Today, Dr. Kenneth Anderson will be awarded the William Dameshek Prize. The prize, named for Dr. William Dameshek, a past president of ASH and the founding editor of its journal, Blood, is awarded to an individual who has made an outstanding contribution in hematology during the preceding years. Dr. Anderson has been selected for this award in recognition of his contributions to the treatment of myeloma. Dr. Anderson was kind enough to respond to our questions about his career and life.
When did you first become interested in hematology, and what attracted you to choose it as your career path?

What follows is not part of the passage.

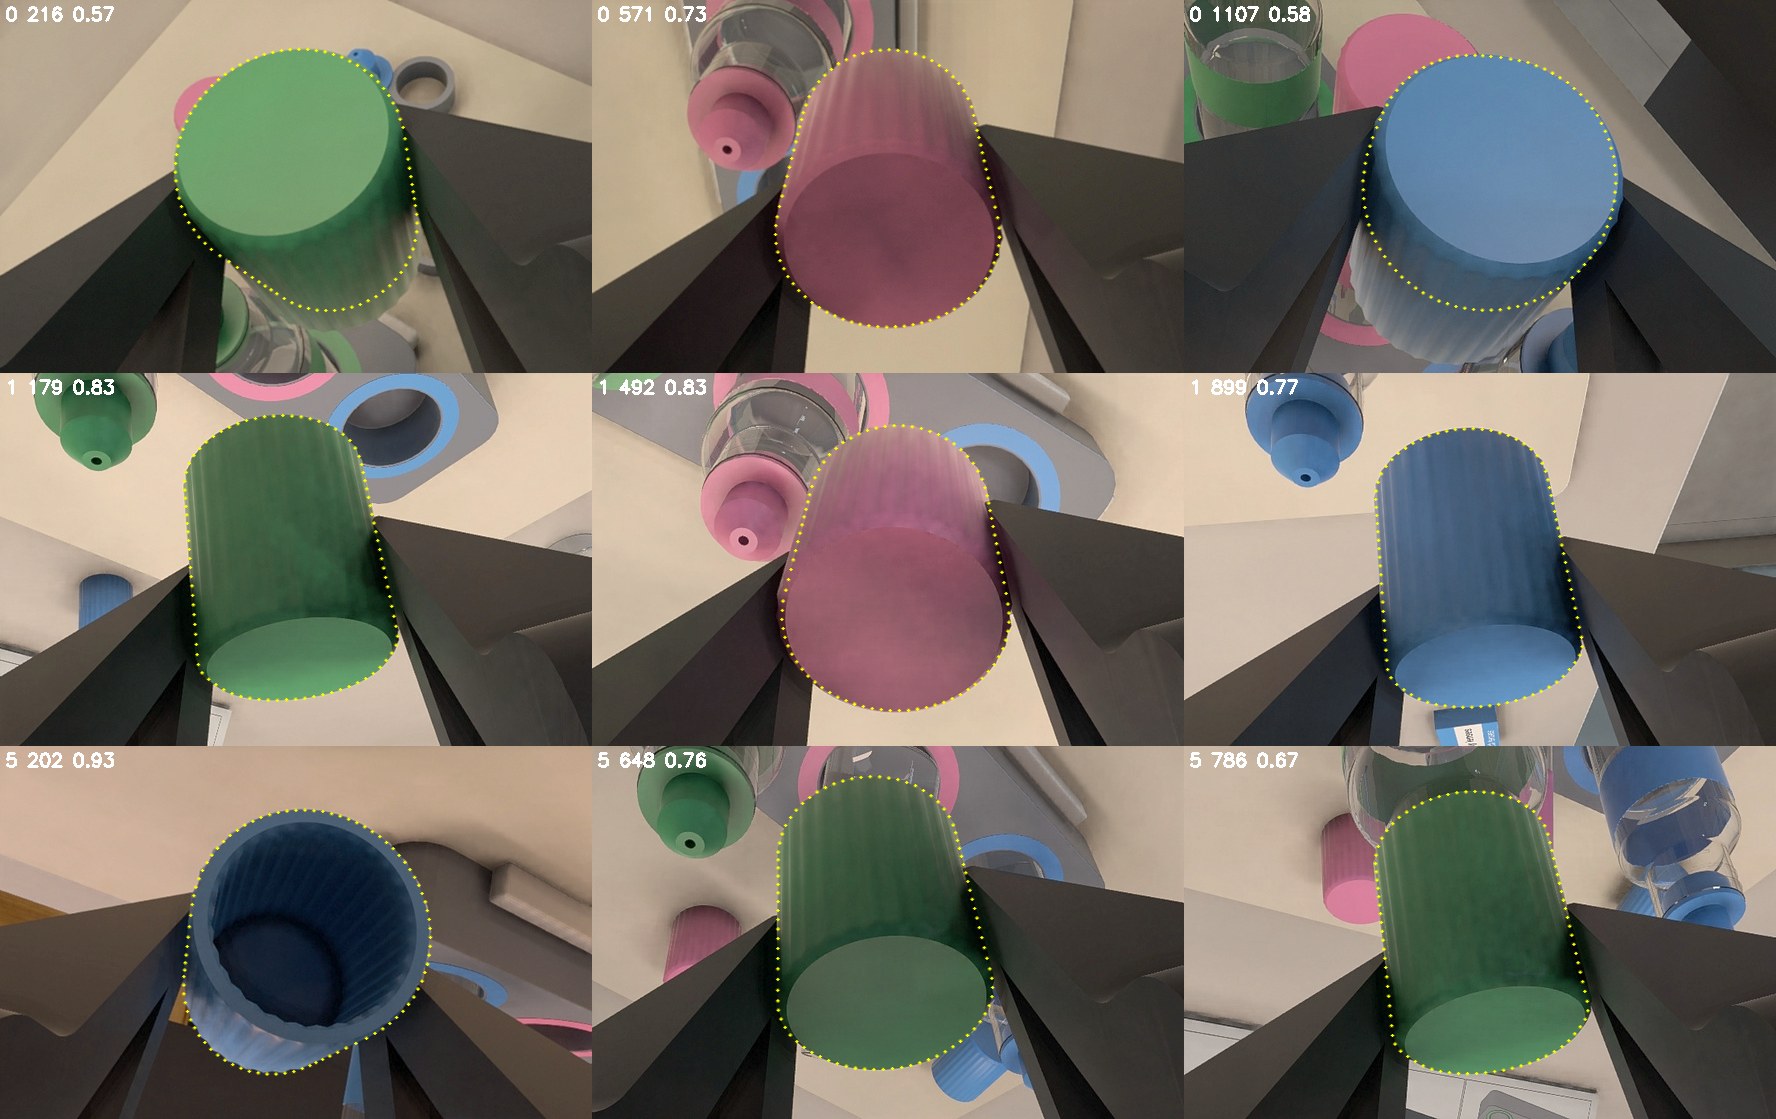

I entered medical school with a strong interest in science and biology, coupled with a heartfelt desire to apply advances to improve treatments. My interest in hematology, and hematologic malignancies in particular, was kindled very early in the first year of medical school by a mentor, Dr. Richard Humphrey, who used laboratory and animal models to provide the framework for derived clinical trials for patients with myeloma. He was uniquely committed to both the medical and personal needs of his patients. I was fascinated by the biology, and most particularly by the opportunity to couple scientific discovery with compassionate patient care.
What do you find to be most rewarding about a career in hematology?
There are many very fulfilling and rewarding features of our profession. First, in the laboratory, the hematologic malignancies provide an opportunity to use laboratory and animal models and patient cells to study disease pathogenesis, identify novel therapeutic targets, and validate targeted therapies. Second, the hematologic malignancies have always served as a paradigm for the development of curative combination therapies, and we are privileged to be able to rapidly translate preclinical findings to clinical trials of novel targeted therapies. To be able to watch the natural history of disease forever altered and patient outcome improved is our treasured goal. Finally, hematology provides the opportunity to teach the next generation of scientific and clinical investigators.
What made you decide to focus on the treatment of myeloma?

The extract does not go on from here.